No. 2 refiner GS Caltex has four CDUs with combined capacity of 760,000 bpd in Yeosu, about 500 kilometers south of Seoul, while No.3 S-Oil has three CDUs with 580,000-bpd capacity in Onsan, about 400 kilometers southeast of Seoul.
The smallest Hyundai Oilbank has two CDUs with 390,000-bpd capacity in Daesan, about 200 kilometerssouthwest of Seoul.
Oil Stockpiling
KNOC has the world's largest storage capacity with a total of 146 million barrels of crude, petroleum products and LPG at nine locations.
South Korea held a combined 173 million barrels of crude and oil products in public and private inventories, equivalent to 73 days of consumption, as of end-December.
Of the total, the government holds 87.2 million barrels through KNOC for strategic stockpiling, with the rest held by private firms for refining and strategic stockpiling, government data showed. KNOC recently said it would buy 2.4 million barrels this year for stockpiling.

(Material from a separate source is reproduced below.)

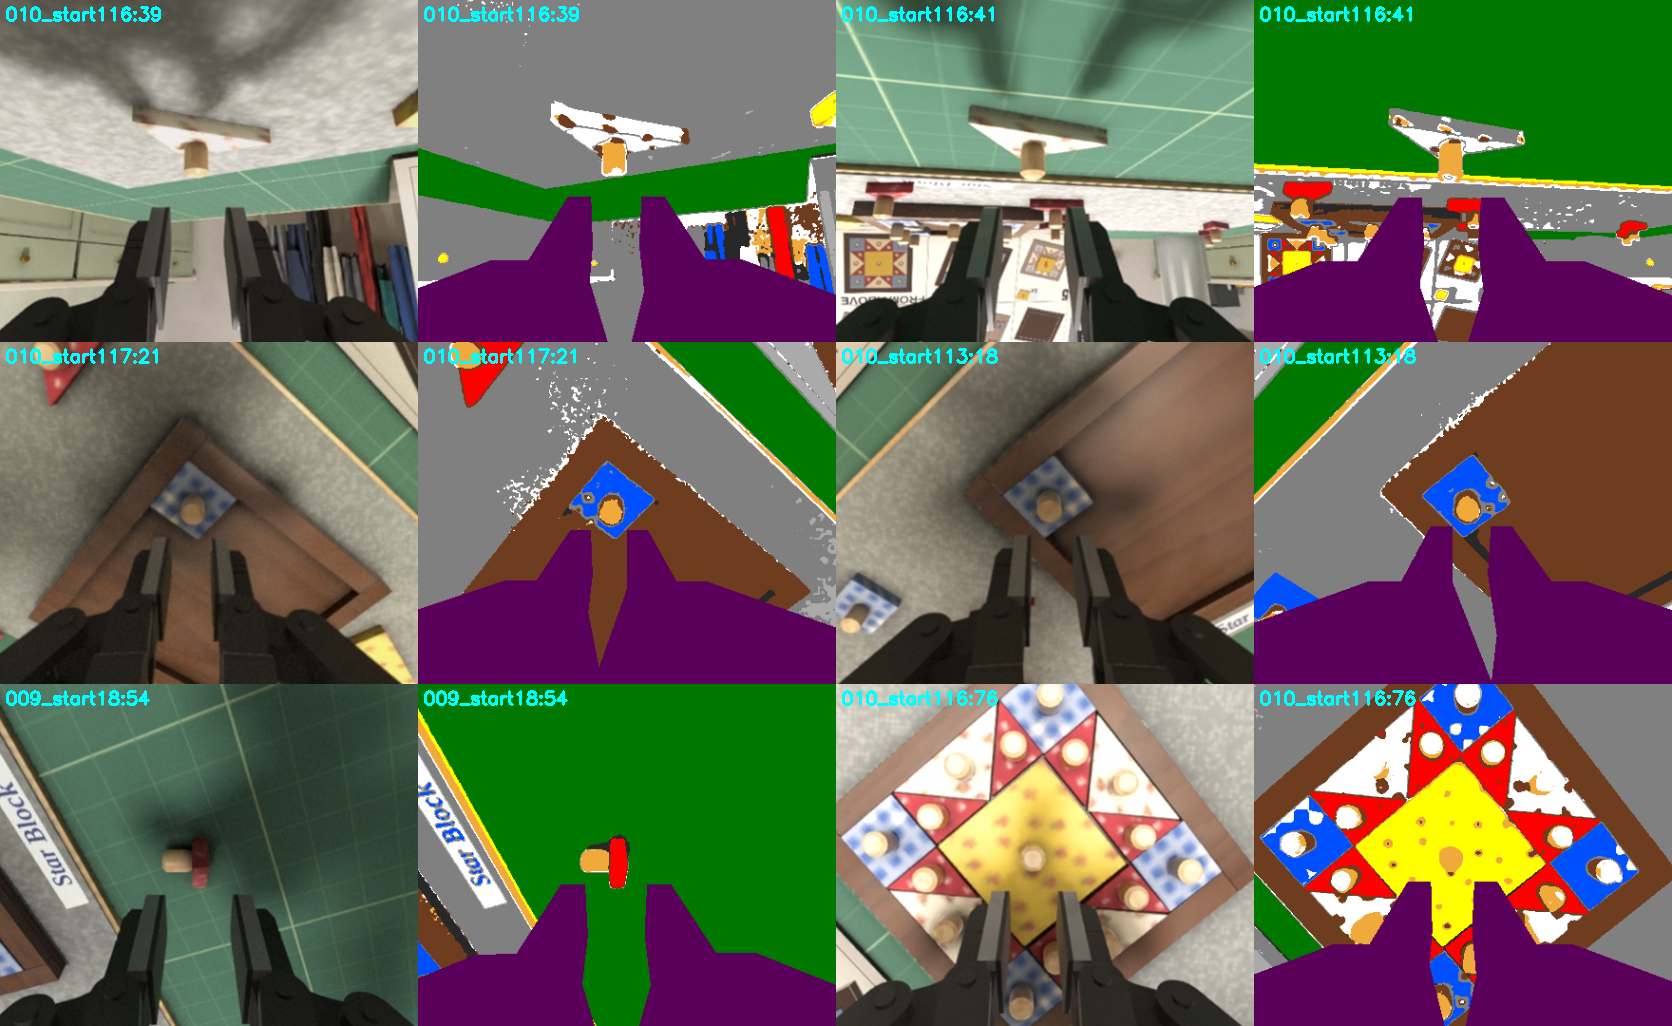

Another 40 million barrels are held locally by foreign firms for commercial storage, and the state has first buying rights to these stocks in case of emergency.
Energy officials in a meeting with President Lee on Feb. 24 said they would be running daily checks of oil stocks and pursuing diversification of sources of crude, while it would discuss possible releases of government crude inventory and raising stockpiles for private refiners.
South Korea released more than 2.5 million barrels of crude and nearly 400,000 barrels of oil products in September-October 2005, as recommended by the International Energy Agency (IEA).
LNG Imports
South Korea, the world's second-largest LNG importer after Japan, imported 32.6 million tons of LNG in 2010, up 26% on the year, mostly from Qatar, Indonesia, Malaysia, Russia, Oman and Yemen. It imported 5 million tons in January of this year, up 41% year-on-year.
State-run Korea Gas Corp, the world's top corporate buyer of LNG and South Korea's sole wholesaler, operates three LNG terminals with a storage capacity of 3.3 million tons as of Dec. 31, 2010.
The country's top steelmaker POSCO has one terminal, while KOGAS is adding a fourth by 2015.
South Korea in 2001 allowed companies to import LNG directly only for their consumption, not for trading. The government since 2009 has been awaiting parliament's approval on a bill to allow power plants to import and trade LNG.
KOGAS sold 31.2 million tons of LNG domestically last year, and of the total 56% went to city gas providers for residential, commercial and industrial consumption, and the remainder to utilities for power generation.